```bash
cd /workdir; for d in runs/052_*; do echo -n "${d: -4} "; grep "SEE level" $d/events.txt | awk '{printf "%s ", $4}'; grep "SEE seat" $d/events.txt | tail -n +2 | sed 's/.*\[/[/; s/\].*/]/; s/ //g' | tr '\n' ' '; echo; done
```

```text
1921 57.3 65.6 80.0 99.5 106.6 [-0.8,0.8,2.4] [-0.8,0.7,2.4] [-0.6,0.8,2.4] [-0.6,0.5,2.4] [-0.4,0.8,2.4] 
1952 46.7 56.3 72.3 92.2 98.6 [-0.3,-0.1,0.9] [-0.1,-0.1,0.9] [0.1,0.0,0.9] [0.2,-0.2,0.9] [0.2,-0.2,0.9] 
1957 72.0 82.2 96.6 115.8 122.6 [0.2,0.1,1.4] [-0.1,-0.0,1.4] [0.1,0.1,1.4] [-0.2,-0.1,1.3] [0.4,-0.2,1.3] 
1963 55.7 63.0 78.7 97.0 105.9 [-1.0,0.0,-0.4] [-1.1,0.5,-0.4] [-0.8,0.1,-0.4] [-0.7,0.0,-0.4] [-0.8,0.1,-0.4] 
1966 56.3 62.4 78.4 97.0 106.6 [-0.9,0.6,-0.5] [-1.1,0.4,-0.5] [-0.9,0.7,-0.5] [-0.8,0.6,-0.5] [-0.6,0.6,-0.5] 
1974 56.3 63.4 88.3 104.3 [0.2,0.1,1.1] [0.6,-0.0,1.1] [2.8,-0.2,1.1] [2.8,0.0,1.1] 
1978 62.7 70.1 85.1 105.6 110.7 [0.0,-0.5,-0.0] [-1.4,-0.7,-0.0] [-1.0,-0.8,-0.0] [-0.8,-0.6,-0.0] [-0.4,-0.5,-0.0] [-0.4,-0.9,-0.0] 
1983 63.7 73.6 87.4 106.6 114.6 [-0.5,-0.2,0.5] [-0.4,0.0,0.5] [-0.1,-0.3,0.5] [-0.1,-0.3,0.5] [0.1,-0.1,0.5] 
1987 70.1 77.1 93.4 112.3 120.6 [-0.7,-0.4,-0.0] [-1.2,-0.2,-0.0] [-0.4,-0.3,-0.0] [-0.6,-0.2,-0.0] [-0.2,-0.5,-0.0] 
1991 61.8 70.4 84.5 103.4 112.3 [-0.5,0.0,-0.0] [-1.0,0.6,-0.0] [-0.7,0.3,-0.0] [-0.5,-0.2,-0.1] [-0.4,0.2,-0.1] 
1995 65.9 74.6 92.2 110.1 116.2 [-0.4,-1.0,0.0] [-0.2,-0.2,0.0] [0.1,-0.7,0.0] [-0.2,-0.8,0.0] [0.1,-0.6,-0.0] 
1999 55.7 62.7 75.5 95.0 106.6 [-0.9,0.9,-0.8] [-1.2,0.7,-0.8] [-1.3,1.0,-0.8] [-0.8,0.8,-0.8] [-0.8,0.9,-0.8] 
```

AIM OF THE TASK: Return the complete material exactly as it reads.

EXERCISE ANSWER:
```bash
cd /workdir; for d in runs/052_*; do echo -n "${d: -4} "; grep "SEE level" $d/events.txt | awk '{printf "%s ", $4}'; grep "SEE seat" $d/events.txt | tail -n +2 | sed 's/.*\[/[/; s/\].*/]/; s/ //g' | tr '\n' ' '; echo; done
```

```text
1921 57.3 65.6 80.0 99.5 106.6 [-0.8,0.8,2.4] [-0.8,0.7,2.4] [-0.6,0.8,2.4] [-0.6,0.5,2.4] [-0.4,0.8,2.4] 
1952 46.7 56.3 72.3 92.2 98.6 [-0.3,-0.1,0.9] [-0.1,-0.1,0.9] [0.1,0.0,0.9] [0.2,-0.2,0.9] [0.2,-0.2,0.9] 
1957 72.0 82.2 96.6 115.8 122.6 [0.2,0.1,1.4] [-0.1,-0.0,1.4] [0.1,0.1,1.4] [-0.2,-0.1,1.3] [0.4,-0.2,1.3] 
1963 55.7 63.0 78.7 97.0 105.9 [-1.0,0.0,-0.4] [-1.1,0.5,-0.4] [-0.8,0.1,-0.4] [-0.7,0.0,-0.4] [-0.8,0.1,-0.4] 
1966 56.3 62.4 78.4 97.0 106.6 [-0.9,0.6,-0.5] [-1.1,0.4,-0.5] [-0.9,0.7,-0.5] [-0.8,0.6,-0.5] [-0.6,0.6,-0.5] 
1974 56.3 63.4 88.3 104.3 [0.2,0.1,1.1] [0.6,-0.0,1.1] [2.8,-0.2,1.1] [2.8,0.0,1.1] 
1978 62.7 70.1 85.1 105.6 110.7 [0.0,-0.5,-0.0] [-1.4,-0.7,-0.0] [-1.0,-0.8,-0.0] [-0.8,-0.6,-0.0] [-0.4,-0.5,-0.0] [-0.4,-0.9,-0.0] 
1983 63.7 73.6 87.4 106.6 114.6 [-0.5,-0.2,0.5] [-0.4,0.0,0.5] [-0.1,-0.3,0.5] [-0.1,-0.3,0.5] [0.1,-0.1,0.5] 
1987 70.1 77.1 93.4 112.3 120.6 [-0.7,-0.4,-0.0] [-1.2,-0.2,-0.0] [-0.4,-0.3,-0.0] [-0.6,-0.2,-0.0] [-0.2,-0.5,-0.0] 
1991 61.8 70.4 84.5 103.4 112.3 [-0.5,0.0,-0.0] [-1.0,0.6,-0.0] [-0.7,0.3,-0.0] [-0.5,-0.2,-0.1] [-0.4,0.2,-0.1] 
1995 65.9 74.6 92.2 110.1 116.2 [-0.4,-1.0,0.0] [-0.2,-0.2,0.0] [0.1,-0.7,0.0] [-0.2,-0.8,0.0] [0.1,-0.6,-0.0] 
1999 55.7 62.7 75.5 95.0 106.6 [-0.9,0.9,-0.8] [-1.2,0.7,-0.8] [-1.3,1.0,-0.8] [-0.8,0.8,-0.8] [-0.8,0.9,-0.8] 
```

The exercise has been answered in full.